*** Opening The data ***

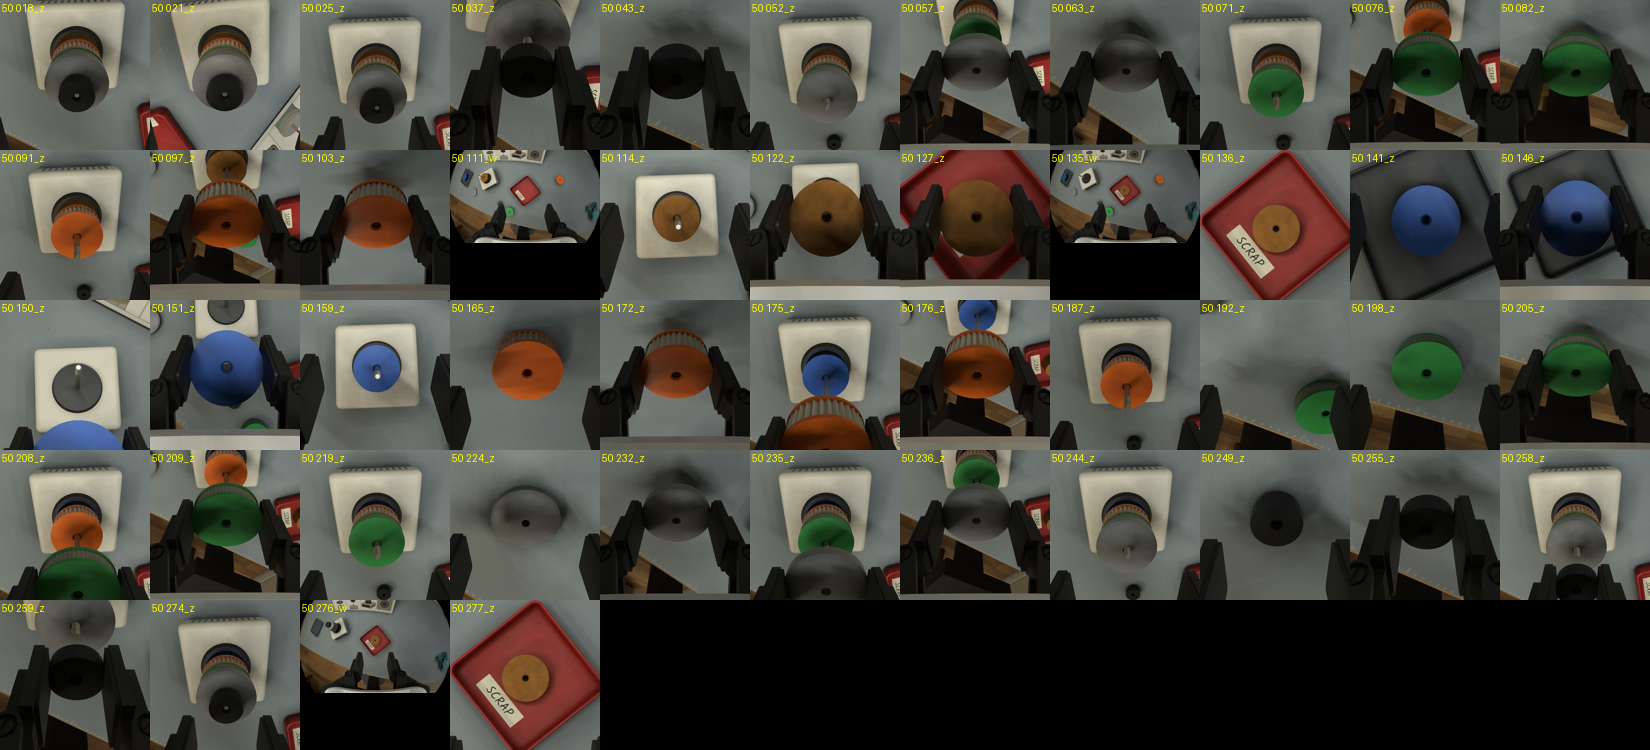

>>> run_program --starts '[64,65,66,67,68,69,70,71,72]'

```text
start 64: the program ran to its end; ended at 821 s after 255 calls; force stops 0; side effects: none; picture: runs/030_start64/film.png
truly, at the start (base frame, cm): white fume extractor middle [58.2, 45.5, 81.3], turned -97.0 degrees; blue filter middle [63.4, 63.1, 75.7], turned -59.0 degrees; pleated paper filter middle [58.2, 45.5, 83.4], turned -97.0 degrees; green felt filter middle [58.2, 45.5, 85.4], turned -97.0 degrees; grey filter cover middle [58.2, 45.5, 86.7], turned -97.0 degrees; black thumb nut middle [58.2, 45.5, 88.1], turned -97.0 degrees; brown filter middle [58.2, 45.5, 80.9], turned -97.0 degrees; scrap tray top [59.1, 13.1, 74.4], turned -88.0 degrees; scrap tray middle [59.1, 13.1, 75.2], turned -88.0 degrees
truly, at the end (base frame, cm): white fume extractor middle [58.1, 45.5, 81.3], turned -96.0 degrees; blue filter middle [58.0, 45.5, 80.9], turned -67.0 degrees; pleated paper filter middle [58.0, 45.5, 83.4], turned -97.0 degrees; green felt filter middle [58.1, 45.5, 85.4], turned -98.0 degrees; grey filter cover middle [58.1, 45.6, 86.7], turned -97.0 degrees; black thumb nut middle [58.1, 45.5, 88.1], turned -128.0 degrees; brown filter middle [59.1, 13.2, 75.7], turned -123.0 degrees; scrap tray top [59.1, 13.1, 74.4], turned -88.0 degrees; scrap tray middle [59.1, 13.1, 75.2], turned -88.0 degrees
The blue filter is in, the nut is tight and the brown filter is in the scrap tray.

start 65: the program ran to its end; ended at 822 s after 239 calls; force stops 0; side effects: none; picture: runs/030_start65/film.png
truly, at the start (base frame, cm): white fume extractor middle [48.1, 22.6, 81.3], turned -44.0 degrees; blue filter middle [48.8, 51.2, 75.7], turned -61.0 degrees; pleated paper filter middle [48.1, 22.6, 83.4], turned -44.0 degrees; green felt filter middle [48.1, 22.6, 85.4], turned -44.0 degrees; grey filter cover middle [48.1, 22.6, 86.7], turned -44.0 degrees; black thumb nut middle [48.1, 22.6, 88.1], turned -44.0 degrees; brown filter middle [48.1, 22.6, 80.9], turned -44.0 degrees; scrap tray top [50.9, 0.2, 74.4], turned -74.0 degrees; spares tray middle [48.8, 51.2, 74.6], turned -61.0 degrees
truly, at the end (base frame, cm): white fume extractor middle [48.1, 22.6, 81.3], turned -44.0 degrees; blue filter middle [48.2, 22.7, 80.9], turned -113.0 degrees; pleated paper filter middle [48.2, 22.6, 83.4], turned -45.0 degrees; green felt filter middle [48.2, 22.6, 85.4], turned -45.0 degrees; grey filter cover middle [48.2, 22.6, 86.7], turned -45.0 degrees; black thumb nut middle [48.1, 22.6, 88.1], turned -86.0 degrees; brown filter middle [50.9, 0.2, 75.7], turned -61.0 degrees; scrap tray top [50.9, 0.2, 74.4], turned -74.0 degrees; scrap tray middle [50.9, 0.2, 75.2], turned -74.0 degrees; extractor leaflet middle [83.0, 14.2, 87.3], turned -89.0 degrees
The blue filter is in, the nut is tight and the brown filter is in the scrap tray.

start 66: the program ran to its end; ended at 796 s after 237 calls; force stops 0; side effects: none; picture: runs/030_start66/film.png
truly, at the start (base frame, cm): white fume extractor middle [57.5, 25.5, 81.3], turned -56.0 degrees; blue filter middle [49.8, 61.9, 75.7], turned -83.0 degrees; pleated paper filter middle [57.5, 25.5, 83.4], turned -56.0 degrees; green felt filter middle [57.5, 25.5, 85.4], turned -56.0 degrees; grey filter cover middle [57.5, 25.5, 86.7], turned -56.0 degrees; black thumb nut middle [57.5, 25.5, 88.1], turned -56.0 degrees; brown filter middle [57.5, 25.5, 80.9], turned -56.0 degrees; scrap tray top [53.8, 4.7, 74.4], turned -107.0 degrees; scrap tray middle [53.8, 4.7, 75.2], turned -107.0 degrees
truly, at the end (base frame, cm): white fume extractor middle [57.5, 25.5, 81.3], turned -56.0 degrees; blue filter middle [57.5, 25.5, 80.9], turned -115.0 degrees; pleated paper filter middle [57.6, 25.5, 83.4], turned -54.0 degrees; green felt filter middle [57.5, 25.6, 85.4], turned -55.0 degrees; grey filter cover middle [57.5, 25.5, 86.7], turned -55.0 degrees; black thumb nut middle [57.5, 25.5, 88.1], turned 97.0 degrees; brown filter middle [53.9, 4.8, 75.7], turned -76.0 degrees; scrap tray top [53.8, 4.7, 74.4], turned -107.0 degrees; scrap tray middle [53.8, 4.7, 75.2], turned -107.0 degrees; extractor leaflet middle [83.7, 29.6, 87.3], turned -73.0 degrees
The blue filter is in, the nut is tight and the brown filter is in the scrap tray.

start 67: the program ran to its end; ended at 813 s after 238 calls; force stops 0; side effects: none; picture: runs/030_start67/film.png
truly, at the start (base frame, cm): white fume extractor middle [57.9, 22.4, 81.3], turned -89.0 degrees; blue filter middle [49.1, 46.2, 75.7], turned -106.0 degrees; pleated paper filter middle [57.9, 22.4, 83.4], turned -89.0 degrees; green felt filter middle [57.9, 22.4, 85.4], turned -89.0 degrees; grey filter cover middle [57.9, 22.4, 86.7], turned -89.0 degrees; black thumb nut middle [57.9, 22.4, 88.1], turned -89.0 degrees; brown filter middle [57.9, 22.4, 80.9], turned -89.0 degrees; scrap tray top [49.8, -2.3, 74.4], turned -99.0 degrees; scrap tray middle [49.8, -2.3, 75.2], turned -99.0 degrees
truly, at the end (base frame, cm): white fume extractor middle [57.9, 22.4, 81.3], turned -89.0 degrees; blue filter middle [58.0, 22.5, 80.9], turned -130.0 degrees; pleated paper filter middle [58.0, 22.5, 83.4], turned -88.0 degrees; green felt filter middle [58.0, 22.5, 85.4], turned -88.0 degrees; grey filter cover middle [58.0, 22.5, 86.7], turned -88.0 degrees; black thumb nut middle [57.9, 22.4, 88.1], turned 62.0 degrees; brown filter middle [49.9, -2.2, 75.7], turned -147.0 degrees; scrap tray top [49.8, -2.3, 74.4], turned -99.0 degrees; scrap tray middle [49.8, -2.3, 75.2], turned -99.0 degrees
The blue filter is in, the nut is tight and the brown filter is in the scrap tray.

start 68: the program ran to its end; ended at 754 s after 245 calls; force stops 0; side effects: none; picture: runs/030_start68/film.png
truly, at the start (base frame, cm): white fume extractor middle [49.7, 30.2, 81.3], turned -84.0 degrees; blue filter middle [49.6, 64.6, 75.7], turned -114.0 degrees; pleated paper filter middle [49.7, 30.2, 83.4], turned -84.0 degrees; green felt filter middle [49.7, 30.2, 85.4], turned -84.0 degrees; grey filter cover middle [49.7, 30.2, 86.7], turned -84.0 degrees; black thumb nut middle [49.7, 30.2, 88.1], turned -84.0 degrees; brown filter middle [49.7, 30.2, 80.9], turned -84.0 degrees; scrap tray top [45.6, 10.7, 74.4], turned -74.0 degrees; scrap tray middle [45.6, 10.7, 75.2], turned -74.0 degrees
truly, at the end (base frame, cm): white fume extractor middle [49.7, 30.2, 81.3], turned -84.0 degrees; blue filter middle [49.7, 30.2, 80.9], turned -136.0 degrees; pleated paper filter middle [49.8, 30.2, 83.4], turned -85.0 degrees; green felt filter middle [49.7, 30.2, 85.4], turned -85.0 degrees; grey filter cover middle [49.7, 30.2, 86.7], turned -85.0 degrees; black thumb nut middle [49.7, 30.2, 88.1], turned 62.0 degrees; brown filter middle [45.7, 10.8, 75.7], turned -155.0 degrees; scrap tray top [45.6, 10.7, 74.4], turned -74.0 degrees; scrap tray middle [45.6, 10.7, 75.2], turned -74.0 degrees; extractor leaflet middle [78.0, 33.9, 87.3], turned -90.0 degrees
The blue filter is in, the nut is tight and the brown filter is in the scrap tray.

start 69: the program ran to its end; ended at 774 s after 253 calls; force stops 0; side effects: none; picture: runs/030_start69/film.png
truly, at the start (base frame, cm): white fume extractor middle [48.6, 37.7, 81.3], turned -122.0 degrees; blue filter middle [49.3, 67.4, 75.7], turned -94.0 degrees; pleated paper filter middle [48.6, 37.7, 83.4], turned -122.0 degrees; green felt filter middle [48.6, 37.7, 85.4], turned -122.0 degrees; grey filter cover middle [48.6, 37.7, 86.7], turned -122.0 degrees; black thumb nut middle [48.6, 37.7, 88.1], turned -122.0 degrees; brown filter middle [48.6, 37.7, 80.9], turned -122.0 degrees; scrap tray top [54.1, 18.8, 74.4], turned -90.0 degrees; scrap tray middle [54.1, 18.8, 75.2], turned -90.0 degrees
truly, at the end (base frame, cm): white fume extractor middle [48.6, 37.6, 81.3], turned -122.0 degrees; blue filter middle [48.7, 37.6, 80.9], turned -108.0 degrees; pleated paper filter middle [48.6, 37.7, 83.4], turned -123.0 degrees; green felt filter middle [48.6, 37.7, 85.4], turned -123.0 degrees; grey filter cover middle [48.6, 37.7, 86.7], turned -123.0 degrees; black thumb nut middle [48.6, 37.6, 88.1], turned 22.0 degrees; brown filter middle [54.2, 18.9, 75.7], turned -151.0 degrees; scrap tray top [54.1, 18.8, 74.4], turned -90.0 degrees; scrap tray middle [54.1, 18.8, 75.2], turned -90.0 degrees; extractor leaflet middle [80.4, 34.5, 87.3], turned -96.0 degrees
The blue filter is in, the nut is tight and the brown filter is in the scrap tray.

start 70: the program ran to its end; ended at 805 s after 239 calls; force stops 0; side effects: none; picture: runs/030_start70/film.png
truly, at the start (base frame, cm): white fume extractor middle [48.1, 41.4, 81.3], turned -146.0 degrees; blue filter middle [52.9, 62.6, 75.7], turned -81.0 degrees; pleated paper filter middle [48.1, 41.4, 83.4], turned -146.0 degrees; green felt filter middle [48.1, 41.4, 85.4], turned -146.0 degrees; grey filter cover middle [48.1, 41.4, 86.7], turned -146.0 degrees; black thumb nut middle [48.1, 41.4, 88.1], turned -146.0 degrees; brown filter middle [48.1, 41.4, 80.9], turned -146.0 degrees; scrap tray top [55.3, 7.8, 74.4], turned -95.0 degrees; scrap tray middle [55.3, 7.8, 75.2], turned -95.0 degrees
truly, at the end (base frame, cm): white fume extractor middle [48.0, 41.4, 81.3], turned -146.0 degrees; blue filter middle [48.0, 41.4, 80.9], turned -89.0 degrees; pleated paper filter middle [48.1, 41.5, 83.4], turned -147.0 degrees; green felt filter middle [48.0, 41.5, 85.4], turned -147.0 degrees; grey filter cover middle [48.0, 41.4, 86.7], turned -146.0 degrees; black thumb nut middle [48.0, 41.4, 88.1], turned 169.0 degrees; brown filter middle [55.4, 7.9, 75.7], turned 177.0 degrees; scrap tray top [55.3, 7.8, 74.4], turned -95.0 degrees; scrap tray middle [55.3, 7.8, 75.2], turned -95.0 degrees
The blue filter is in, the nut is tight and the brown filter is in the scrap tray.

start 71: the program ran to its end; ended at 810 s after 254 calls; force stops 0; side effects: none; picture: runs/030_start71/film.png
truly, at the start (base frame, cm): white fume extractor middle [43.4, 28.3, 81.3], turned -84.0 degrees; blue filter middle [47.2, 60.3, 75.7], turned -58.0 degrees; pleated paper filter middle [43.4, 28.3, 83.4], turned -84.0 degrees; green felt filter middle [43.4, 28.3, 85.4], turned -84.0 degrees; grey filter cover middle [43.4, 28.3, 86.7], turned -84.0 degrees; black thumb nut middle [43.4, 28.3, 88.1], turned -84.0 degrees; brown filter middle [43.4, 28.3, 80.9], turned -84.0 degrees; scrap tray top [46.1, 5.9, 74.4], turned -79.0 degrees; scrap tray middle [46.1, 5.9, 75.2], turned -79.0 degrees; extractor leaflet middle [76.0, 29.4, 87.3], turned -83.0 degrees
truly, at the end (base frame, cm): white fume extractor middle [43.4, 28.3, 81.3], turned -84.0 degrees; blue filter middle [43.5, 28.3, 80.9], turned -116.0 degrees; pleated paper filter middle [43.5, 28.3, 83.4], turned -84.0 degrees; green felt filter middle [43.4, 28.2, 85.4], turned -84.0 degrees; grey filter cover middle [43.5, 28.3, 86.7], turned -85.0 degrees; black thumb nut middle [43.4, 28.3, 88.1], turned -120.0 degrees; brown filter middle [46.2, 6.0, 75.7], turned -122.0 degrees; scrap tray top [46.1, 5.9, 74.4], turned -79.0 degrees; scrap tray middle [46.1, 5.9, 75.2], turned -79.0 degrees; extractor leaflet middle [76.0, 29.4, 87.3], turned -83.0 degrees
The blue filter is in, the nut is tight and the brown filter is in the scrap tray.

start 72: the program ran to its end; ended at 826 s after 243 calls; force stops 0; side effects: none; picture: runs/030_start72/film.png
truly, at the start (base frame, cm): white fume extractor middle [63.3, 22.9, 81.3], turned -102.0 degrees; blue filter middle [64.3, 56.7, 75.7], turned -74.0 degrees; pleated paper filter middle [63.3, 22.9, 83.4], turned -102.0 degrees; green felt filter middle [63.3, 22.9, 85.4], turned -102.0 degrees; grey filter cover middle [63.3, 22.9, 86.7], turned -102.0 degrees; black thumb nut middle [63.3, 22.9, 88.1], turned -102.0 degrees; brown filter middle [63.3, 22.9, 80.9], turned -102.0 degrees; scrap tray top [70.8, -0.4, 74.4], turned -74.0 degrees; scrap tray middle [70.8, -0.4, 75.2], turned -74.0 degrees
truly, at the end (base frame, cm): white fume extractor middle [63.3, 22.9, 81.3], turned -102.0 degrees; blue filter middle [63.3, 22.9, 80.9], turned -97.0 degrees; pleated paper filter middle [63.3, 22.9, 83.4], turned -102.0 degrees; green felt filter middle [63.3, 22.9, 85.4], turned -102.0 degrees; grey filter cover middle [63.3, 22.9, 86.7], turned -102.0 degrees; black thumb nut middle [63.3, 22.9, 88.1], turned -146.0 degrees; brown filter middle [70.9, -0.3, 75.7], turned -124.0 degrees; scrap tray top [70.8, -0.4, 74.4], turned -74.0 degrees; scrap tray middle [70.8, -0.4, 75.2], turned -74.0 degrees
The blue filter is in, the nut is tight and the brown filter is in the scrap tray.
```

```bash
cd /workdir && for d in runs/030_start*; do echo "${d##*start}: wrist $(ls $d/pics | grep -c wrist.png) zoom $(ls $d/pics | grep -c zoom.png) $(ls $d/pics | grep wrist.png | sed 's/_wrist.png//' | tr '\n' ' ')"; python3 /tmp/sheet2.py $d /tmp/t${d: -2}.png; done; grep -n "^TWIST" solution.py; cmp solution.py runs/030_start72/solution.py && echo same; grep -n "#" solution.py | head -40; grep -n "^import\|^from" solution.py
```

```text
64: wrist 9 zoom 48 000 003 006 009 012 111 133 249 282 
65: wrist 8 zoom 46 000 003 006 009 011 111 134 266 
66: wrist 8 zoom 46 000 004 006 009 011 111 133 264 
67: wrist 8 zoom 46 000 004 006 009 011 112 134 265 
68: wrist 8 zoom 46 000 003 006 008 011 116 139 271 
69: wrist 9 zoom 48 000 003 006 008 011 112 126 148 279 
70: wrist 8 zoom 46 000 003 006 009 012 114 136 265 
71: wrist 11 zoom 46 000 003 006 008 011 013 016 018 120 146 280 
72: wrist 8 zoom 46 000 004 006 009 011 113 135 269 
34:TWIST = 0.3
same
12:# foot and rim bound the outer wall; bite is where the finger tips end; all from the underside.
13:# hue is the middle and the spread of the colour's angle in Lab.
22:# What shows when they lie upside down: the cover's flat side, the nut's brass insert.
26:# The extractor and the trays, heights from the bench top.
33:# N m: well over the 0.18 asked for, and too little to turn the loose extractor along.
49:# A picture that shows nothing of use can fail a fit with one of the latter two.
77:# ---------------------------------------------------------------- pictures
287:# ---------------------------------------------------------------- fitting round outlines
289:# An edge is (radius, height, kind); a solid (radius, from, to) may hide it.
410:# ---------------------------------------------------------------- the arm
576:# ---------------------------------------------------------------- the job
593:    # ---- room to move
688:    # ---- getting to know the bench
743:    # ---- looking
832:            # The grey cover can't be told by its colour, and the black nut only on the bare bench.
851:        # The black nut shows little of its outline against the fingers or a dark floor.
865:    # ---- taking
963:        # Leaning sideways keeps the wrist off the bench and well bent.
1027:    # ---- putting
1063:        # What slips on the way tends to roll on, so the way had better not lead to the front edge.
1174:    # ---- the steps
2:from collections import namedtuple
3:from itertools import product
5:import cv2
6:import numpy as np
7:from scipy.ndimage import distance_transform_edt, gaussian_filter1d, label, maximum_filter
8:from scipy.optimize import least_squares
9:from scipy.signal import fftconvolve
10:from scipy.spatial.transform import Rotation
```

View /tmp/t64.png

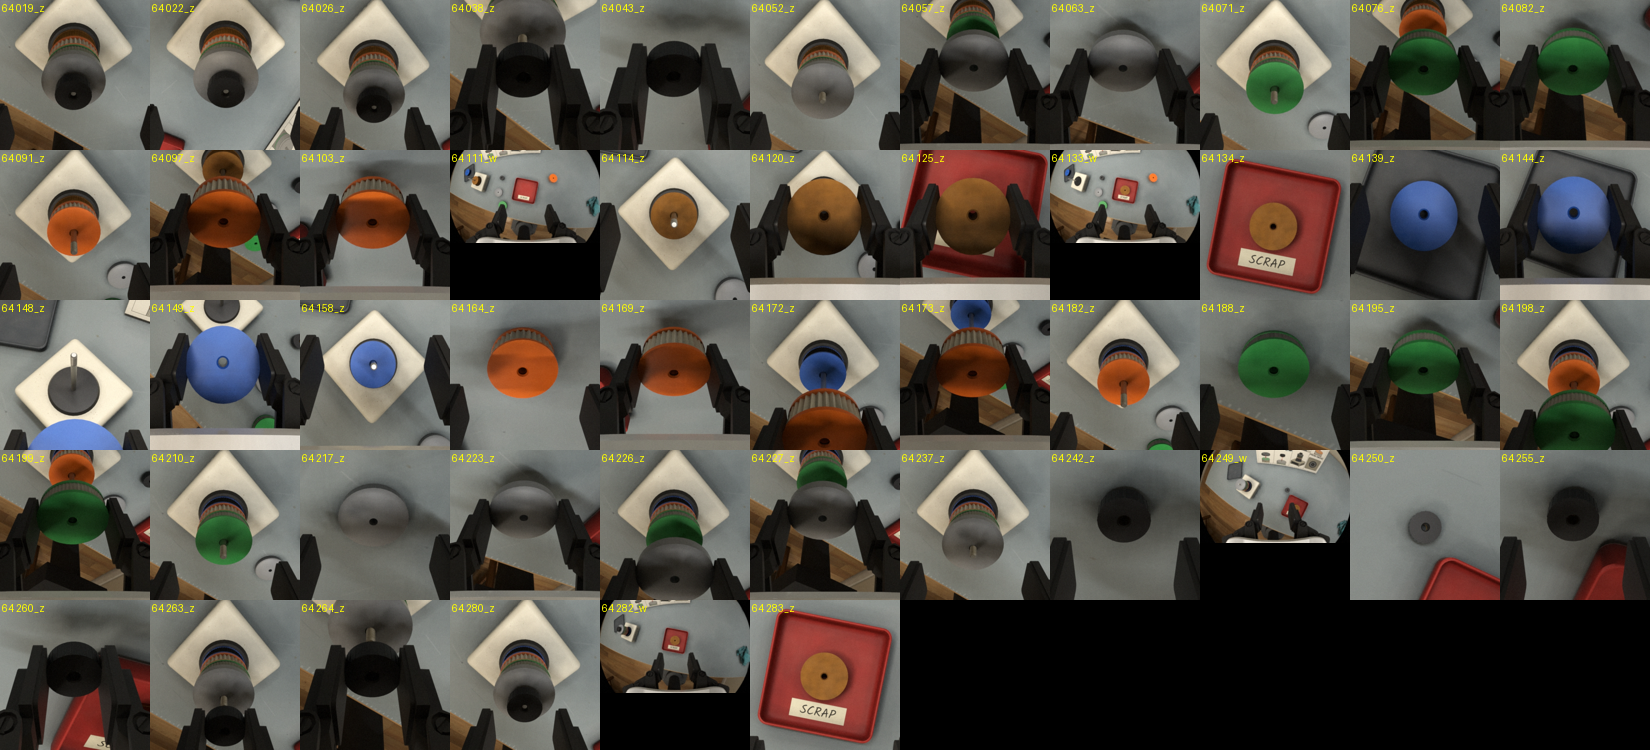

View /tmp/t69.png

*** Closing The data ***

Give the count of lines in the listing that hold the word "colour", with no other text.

2